Silvie Mahdal is a self-taught artist whose hyperrealistic charcoal drawings have quietly found resonance across the world. Her work is neither decorative nor provocative – it is a quiet act of presence.
Often large in scale and intimate in subject, her drawings are not created to impress, but to gently invite. Each piece may take over 100 hours to complete, yet what lingers is not the effort – it is the emotional stillness they carry. These are not drawings that speak loudly – they breathe.
Working solely with charcoal and charcoal pastel, she captures fragments of the female form with both precision and softness – a nape, a lock of hair, the curve of a shoulder. These everyday details, often overlooked, become vast inner landscapes through scale and silence.
Silvie renders fragmented figures with meticulous softness. The contours are precise; the textures, lifelike. And yet – not everything is finished. There is no background. The subject exists in void – not to disappear, but to become more universal. The negative space around is the essence of the drawing. To breathe. Just to be for a while.
Her anonymity is not a loss – it is an invitation. By removing context, name, and setting, the figure sheds personal identity and becomes a quiet space for the subject herself and also the viewer’s own perception.

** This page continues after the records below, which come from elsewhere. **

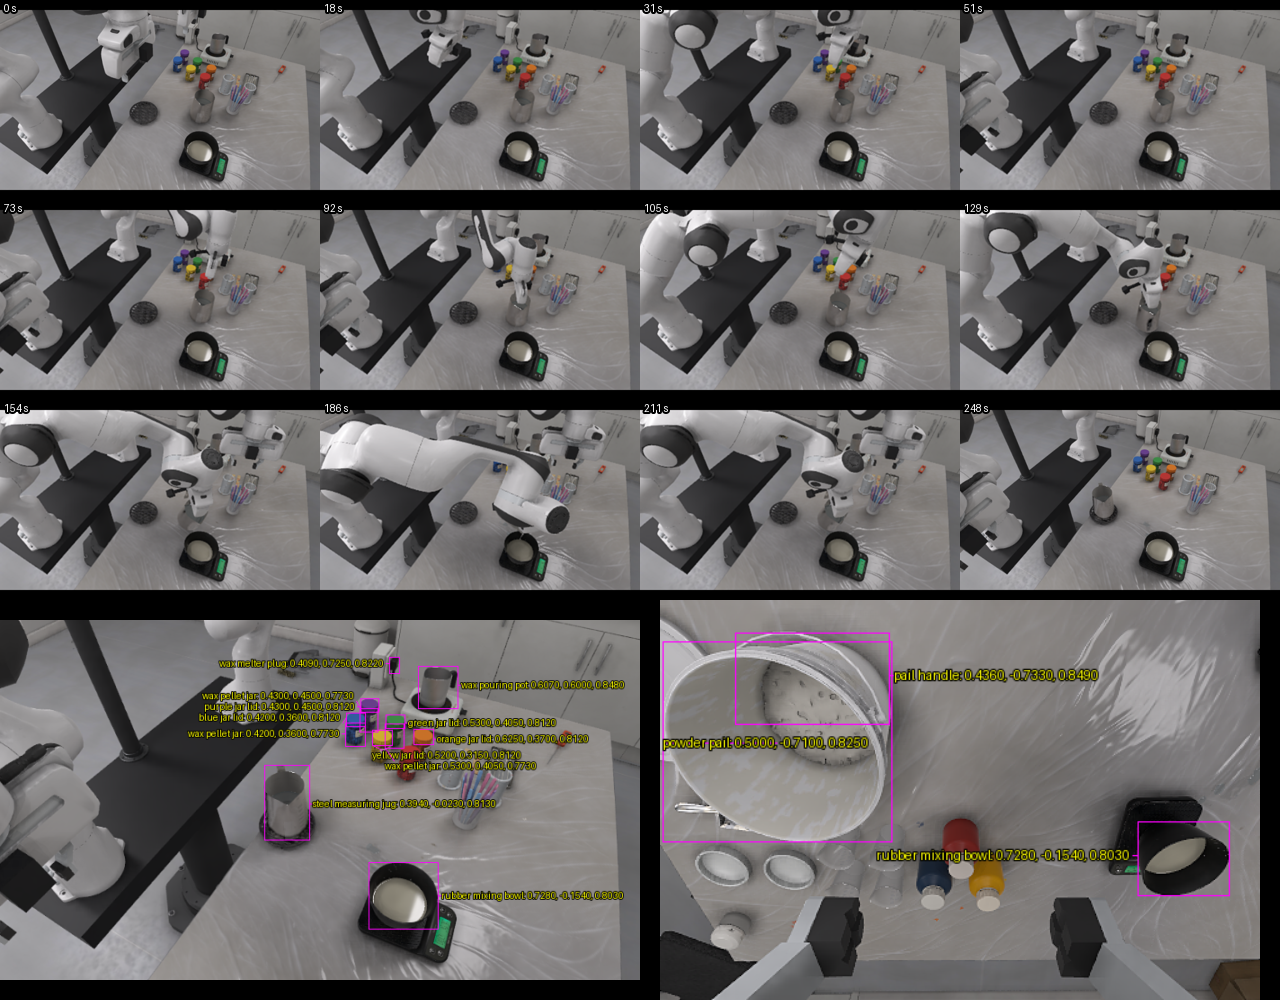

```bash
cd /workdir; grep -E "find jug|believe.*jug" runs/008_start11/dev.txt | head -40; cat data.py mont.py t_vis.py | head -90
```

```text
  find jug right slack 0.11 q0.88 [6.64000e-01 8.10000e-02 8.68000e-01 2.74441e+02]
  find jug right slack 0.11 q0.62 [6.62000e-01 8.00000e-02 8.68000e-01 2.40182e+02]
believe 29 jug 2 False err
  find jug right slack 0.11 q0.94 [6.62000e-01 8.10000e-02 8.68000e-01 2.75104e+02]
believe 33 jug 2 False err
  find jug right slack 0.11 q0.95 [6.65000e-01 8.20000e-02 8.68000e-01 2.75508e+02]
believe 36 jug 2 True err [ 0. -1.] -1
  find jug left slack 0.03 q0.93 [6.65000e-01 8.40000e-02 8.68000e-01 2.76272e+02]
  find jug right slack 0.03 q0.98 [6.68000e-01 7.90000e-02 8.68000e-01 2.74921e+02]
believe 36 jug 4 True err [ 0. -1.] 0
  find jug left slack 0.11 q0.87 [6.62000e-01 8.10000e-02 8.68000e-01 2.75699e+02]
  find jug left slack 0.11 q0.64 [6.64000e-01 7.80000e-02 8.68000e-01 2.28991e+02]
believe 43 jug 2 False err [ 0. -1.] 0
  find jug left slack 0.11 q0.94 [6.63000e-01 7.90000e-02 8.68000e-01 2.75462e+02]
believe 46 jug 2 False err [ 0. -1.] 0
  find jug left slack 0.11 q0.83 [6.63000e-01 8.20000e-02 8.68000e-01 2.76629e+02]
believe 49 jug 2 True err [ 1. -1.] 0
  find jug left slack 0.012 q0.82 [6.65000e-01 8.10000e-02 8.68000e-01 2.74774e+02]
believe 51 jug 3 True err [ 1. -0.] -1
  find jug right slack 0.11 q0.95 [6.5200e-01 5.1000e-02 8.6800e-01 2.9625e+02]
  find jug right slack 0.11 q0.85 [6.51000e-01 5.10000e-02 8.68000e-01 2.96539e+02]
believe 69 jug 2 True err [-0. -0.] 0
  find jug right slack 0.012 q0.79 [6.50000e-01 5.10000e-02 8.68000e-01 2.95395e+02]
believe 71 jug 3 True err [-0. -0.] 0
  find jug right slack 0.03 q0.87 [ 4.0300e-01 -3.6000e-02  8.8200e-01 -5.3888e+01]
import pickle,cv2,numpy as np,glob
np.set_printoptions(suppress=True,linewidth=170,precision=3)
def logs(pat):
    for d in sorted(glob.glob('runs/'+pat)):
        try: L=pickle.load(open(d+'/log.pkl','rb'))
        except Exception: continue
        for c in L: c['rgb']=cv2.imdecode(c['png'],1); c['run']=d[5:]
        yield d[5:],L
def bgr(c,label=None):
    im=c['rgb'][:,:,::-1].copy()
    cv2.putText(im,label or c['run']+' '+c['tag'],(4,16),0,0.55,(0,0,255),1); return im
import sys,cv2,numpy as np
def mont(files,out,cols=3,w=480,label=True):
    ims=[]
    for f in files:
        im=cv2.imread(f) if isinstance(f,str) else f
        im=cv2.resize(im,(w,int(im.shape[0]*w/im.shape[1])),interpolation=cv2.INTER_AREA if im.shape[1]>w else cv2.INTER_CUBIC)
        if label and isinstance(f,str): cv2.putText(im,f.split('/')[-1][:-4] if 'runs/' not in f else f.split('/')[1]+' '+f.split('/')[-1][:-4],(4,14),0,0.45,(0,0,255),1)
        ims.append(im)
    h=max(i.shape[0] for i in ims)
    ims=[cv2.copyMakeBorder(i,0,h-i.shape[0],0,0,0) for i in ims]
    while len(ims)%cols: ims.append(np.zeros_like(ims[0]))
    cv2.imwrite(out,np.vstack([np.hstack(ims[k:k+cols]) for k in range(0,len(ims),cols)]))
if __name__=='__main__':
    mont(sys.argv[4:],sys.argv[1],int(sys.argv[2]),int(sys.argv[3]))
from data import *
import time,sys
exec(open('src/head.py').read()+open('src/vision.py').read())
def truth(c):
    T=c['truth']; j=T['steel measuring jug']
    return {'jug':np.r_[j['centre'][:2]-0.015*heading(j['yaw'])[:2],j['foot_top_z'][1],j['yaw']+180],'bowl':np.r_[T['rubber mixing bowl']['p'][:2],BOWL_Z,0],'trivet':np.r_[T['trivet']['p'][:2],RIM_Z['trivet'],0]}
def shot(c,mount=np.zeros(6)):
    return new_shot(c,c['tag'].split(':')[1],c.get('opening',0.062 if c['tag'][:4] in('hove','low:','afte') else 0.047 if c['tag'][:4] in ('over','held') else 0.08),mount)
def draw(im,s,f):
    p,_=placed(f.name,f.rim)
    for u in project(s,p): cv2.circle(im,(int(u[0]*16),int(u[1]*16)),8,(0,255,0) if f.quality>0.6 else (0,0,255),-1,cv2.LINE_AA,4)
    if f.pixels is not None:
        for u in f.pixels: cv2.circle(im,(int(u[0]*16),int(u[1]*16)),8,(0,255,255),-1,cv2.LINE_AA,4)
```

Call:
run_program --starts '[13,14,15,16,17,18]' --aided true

Having exhibited at the Venice Biennale (Personal Structures, 2024), she continues to define a space between realism and transcendence – a direction she calls “ethereal realism”. Her figures, faceless or turned away, create room for the viewer’s own reflection. They are neither symbols nor portraits – they are mirrors of innermost essence.
Collectors are drawn to her works not only because of their technique, but because they offer an experience. Her pieces live beyond the frame – they hold space. In interiors, they are not decoration – they are quiet companions.